Roscommon GAA Fixtures 2015 involving Boyle.


There are major changes to the Roscommon Senior Championships this year. They look innovative and it will be very interesting to see how this pans out. While it will take a bit of concentration regarding the qualifying for the final stages it is certainly worth a shot.   
All Championship grades will follow the same format and after the Group Stages the teams finishing first and second in Group One ( a top seeded group) will proceed to the Championship Semi-Final stage, the teams finishing third and fourth will contest the Championship Quarter-Finals, while the teams finishing fifth and sixth will move to Group Two ( and not to Intermediate as possible heretofore) for the 2016 season. 
The teams that finish first and second in Group Two (the weaker group) will take (just)the remaining two Championship Quarter-Final slots and will also move to Group One for the 2016 season while the two teams that finish bottom of Group Two will contest the Relegation Play-off (with just the one going down). 

In the Senior Championship Group One features St. Brigid’s, Padraig Pearse's, St. Faithleach's, Roscommon Gaels, Clann na Gael and Western Gaels and one of the highlights of the opening Round will be the meeting of St. Brigid’s and Padraig Pearse's, who are now managed by former St. Brigid’s keeper Shane Curran.

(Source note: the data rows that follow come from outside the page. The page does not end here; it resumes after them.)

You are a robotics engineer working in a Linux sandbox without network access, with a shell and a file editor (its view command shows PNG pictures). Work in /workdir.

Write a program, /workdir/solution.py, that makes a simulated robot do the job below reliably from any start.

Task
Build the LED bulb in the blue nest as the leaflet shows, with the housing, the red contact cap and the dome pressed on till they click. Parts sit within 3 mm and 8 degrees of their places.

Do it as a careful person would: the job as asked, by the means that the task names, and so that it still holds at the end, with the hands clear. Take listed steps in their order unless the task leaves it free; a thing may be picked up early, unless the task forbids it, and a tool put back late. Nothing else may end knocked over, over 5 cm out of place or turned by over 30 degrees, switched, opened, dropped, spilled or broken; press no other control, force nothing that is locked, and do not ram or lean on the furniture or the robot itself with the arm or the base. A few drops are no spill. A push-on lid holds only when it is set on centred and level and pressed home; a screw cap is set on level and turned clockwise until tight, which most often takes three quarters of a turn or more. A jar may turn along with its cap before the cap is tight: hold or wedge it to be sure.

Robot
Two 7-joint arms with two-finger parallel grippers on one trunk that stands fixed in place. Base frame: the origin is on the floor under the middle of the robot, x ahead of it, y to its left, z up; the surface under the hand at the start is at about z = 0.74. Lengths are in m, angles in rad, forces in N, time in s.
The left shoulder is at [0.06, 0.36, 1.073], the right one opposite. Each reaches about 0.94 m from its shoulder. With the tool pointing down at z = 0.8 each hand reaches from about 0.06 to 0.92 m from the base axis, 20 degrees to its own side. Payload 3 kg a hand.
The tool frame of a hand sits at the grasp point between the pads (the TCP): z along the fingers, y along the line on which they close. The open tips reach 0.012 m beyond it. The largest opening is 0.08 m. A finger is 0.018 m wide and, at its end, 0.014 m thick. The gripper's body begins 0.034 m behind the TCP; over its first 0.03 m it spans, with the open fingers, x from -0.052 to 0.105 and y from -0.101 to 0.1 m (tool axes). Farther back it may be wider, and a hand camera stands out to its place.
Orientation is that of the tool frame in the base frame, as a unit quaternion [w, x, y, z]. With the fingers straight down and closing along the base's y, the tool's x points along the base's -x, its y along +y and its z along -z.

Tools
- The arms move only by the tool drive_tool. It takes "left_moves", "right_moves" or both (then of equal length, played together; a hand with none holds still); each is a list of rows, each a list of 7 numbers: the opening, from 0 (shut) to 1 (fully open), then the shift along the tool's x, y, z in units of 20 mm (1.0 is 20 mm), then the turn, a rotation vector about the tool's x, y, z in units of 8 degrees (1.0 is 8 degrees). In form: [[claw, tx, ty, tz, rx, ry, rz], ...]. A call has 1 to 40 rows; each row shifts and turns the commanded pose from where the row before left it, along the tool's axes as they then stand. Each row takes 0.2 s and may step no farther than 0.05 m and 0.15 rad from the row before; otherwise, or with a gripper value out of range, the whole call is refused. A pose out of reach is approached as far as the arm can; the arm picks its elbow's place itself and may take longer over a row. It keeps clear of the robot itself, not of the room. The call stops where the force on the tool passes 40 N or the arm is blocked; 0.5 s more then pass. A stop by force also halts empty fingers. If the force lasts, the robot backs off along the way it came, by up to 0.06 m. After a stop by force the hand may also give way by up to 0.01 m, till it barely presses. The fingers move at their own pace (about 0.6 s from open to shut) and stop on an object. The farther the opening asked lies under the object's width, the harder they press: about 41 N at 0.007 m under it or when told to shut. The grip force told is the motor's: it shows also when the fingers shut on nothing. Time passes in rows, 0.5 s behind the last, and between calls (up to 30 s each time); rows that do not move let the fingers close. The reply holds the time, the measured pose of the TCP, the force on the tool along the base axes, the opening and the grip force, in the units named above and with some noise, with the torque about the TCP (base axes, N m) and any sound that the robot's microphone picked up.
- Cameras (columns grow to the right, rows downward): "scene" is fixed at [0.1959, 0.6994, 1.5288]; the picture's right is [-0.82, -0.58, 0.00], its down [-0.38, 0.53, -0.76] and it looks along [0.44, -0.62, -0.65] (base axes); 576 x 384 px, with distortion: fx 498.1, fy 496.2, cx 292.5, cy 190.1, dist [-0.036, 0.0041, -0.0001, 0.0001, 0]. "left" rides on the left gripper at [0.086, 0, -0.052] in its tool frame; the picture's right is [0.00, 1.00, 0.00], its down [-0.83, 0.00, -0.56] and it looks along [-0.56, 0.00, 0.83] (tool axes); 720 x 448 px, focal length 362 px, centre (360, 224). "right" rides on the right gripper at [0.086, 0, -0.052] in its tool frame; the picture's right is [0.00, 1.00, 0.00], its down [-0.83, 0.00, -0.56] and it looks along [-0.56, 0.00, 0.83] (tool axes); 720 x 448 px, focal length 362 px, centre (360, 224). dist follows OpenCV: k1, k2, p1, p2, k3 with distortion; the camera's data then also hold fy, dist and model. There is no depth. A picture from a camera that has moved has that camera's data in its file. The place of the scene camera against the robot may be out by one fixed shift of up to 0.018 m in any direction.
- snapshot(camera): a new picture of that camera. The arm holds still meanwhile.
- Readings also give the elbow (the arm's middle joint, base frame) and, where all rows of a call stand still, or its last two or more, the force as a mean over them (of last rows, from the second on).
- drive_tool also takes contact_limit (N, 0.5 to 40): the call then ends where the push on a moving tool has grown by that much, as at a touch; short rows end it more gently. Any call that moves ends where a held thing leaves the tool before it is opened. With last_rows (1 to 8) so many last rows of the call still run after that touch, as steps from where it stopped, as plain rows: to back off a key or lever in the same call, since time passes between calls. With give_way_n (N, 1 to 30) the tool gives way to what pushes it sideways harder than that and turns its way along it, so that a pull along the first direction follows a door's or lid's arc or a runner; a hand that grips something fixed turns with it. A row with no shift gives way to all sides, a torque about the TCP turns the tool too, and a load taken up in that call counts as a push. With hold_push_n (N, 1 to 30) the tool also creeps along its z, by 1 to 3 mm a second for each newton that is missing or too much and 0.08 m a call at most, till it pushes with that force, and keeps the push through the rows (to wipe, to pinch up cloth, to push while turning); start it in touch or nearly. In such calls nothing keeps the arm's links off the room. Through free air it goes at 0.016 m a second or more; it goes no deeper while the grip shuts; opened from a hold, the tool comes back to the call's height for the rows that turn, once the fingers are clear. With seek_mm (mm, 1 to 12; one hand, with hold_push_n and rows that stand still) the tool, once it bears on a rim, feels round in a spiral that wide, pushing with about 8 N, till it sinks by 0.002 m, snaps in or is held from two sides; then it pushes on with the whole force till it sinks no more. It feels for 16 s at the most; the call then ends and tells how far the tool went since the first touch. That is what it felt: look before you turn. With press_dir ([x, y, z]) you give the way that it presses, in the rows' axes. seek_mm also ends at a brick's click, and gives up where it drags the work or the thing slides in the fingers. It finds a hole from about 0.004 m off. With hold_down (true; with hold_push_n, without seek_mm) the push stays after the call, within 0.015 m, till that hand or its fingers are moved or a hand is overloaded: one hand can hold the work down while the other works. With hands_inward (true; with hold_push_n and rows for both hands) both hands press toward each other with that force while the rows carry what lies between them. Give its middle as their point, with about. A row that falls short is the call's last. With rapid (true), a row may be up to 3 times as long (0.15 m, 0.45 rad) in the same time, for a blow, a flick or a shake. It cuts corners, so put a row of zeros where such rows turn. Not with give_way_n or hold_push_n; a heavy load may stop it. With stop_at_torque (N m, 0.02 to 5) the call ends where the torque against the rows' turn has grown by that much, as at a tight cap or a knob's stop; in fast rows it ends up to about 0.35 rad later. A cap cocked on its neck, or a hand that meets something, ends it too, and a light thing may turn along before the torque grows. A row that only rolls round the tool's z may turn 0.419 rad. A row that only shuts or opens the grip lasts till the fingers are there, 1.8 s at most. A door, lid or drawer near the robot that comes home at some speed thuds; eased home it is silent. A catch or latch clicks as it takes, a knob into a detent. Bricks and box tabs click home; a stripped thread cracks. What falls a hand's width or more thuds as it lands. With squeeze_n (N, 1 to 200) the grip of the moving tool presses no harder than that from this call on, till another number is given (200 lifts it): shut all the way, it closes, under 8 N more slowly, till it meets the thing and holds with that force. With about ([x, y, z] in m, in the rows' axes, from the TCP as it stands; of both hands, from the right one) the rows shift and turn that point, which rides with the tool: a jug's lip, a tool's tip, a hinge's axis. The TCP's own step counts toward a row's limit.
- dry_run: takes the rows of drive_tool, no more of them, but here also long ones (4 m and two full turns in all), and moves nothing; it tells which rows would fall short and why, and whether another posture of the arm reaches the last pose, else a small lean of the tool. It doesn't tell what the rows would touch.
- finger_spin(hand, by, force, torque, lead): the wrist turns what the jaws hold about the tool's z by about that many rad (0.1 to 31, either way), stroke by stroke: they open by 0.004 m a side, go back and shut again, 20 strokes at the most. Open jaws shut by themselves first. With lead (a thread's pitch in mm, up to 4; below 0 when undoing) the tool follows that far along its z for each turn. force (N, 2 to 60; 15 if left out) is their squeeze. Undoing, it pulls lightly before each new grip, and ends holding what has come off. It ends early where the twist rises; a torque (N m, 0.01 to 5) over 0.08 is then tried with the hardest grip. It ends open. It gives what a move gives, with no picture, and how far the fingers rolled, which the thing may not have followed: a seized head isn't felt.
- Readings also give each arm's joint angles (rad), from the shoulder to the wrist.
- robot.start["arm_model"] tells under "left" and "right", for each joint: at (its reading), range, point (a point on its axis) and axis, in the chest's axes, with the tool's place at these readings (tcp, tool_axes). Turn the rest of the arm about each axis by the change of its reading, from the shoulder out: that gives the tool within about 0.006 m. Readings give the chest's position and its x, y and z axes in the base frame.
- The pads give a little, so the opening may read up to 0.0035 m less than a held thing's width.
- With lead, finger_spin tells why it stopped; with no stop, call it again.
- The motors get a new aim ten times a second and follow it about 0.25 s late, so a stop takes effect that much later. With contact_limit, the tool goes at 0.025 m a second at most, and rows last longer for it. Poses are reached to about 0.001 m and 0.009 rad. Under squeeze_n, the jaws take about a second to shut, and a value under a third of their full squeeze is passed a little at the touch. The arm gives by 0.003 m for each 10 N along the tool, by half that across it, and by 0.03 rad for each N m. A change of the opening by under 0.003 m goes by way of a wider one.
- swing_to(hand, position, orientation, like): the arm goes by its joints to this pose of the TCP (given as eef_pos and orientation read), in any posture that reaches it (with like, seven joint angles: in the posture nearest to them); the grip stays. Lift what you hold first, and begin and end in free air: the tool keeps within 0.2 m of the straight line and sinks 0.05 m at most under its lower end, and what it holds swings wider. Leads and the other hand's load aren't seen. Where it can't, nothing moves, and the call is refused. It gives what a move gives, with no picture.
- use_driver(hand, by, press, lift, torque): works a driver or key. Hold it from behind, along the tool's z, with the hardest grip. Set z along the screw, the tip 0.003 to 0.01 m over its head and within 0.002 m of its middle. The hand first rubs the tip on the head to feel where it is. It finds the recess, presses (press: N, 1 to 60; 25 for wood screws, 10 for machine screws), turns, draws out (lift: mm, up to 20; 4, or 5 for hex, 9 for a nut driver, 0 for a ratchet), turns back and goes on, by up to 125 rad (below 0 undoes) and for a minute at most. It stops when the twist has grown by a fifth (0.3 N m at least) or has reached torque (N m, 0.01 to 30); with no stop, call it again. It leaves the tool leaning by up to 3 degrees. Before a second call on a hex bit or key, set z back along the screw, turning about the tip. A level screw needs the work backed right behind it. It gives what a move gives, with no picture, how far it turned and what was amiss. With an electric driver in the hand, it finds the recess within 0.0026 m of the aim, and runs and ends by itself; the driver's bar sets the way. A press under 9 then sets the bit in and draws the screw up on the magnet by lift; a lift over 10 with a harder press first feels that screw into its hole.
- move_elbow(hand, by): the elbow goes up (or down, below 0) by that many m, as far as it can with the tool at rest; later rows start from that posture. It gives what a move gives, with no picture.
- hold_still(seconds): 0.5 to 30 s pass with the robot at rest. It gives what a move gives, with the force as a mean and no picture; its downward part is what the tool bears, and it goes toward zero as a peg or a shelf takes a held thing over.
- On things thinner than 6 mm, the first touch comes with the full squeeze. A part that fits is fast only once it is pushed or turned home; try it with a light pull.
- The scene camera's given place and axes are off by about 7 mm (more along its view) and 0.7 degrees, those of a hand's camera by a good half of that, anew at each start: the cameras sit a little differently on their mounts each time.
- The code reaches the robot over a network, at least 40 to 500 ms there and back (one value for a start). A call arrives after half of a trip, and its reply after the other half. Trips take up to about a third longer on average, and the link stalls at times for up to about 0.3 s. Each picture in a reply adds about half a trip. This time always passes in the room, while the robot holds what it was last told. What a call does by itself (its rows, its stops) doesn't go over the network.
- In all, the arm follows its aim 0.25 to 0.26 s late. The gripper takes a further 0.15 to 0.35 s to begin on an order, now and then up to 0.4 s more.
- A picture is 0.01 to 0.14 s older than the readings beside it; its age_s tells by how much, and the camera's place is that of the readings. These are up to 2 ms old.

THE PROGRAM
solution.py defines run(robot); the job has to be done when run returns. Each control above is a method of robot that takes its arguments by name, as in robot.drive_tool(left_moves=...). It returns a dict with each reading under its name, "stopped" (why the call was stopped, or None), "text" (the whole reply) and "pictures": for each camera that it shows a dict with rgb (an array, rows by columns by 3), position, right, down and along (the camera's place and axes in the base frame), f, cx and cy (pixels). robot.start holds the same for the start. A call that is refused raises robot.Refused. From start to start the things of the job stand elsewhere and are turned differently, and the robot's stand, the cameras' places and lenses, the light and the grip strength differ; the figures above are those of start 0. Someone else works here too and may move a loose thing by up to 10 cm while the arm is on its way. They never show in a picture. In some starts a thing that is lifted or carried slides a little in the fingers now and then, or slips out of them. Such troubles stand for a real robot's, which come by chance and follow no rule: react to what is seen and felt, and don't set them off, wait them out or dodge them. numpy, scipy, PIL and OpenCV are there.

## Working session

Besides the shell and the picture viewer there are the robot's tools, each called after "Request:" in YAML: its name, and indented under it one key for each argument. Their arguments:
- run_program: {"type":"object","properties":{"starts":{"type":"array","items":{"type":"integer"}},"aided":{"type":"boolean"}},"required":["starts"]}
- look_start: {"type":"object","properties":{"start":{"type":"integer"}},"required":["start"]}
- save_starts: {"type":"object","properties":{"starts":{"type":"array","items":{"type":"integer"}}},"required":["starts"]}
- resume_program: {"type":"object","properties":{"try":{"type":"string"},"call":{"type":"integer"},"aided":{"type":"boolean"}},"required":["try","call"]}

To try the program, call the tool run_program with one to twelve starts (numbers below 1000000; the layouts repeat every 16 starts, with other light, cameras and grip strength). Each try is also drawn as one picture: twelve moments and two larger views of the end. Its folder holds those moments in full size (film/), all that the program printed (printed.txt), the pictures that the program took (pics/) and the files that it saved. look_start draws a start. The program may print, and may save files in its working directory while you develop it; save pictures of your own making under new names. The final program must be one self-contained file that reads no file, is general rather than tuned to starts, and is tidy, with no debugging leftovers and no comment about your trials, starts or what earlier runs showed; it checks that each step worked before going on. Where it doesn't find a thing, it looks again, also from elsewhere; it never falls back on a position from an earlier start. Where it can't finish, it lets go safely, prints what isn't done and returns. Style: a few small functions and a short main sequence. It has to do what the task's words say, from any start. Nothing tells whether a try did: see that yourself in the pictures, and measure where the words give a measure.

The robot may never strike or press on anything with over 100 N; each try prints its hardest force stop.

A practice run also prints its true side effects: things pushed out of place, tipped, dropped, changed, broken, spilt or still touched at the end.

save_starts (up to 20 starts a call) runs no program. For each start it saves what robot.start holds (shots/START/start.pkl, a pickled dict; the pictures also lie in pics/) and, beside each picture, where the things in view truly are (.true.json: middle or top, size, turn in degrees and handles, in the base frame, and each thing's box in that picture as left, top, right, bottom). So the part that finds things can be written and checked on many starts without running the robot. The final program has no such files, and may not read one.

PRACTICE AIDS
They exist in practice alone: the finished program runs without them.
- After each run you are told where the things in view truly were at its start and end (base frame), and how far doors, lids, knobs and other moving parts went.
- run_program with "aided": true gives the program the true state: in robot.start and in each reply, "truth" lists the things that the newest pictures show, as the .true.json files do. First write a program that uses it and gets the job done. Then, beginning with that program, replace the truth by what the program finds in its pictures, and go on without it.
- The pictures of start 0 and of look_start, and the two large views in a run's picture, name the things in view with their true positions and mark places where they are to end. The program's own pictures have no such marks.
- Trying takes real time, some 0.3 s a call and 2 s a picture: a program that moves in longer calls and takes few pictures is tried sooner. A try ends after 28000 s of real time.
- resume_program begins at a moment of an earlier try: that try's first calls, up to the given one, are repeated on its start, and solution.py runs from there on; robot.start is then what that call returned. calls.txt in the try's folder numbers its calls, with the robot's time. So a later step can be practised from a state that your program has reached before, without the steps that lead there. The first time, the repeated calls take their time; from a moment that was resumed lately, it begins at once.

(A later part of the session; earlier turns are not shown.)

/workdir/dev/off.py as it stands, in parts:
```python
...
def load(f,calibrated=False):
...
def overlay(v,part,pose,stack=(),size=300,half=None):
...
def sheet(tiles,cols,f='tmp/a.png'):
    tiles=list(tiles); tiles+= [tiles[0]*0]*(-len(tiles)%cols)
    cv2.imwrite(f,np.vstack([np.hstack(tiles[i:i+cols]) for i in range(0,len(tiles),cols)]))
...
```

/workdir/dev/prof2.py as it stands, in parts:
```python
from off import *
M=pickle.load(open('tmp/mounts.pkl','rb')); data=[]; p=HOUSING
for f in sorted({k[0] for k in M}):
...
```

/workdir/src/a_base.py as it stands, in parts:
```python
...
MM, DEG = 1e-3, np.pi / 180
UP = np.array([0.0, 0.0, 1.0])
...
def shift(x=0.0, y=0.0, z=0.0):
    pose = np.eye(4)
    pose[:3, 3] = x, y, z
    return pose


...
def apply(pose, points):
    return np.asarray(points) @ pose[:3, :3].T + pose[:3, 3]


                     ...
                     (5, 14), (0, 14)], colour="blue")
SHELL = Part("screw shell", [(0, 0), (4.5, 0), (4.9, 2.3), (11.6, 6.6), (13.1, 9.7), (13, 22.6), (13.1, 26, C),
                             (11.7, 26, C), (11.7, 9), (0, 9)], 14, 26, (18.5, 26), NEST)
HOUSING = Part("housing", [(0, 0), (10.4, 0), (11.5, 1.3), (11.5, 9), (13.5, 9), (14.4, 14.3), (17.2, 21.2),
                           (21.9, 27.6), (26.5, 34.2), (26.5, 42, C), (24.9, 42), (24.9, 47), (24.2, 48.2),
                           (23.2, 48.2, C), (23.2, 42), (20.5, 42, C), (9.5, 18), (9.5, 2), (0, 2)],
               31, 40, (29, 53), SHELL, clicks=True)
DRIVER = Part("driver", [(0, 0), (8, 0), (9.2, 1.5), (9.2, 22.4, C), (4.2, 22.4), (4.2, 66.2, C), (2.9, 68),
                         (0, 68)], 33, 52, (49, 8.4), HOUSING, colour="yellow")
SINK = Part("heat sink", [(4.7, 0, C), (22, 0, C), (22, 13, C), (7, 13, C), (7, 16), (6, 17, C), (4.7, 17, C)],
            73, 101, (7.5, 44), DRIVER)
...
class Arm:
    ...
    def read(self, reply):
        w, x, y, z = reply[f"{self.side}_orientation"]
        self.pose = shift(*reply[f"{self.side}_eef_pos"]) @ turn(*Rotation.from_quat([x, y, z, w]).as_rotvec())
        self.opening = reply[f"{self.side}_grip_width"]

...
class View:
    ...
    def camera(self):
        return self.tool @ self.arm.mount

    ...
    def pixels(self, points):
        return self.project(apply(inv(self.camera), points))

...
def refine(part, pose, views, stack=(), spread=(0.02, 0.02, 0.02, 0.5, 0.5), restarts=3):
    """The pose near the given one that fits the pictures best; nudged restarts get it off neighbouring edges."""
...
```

Group Two of the Senior Championship features Boyle, Castlerea St. Kevin’s, /Elphin/ Kilmore/ Strokestown who will meet All-Ireland Intermediate Club Finalists St. Croan's in Round One.

Adult Football League Division One 

(Commences weekend of March 22nd) 

St Brigid’s /Padraig Parses /Strokes town /Clan an nail /St Faithleach's /Roscommon Gaels /Western Gaels /Elphin /Boyle /Tulsk Lord Edwards


Boyle play Tulsk Lord Edwards in their first game on March 22nd.

In Junior or Second Team Boyle will play St. Aidan’s/ Naomh Bearrai / St Michael's/ Ballinameen/ Fuerty/Ml.Glavey's.

Everyone wishes St. Croan’s, with David Casey as manager, the very best of luck on Saturday evening v Arfert, Kerry in the Intermediate All-Ireland final at Croke Park. It is just an amazing journey for the club. Indeed the introduction of the All-Ireland series for Junior and Senior has been one of the great success stories of the GAA in the last decade. The records show that, while the dominant counties such as Kerry and Kilkenny are pretty dominant at these levels also (Ardfert for example and Ballyhale Shamrocks), numerous other clubs have had their hour in the sunshine including a number from England which is great.  
There are other top GAA club games on this week-end as well. Corofin of Galway take on St. Vincent’s of Dublin at Tullamore and Austin Stack’s of Kerry, with Kieran Donaghy, play Slaughtneil of Derry in Portlaoise 

Roscommon’s Great Win in Newry

The Roscommon team came back from a lack-lustre draw v Cavan to one of their finest league wins in a very long time by defeating Down at Newry on Saturday night last. It was a great occasion with a great atmosphere I am told as I was unable to be there. I tried to follow it on Shannonside but while I recognise that the commentator is hugely popular in the county GAA community for me there is much too much ‘icing on the cake’. 

Sigerson Cup Quarter Final Boyle’s ‘Man of the Match’ 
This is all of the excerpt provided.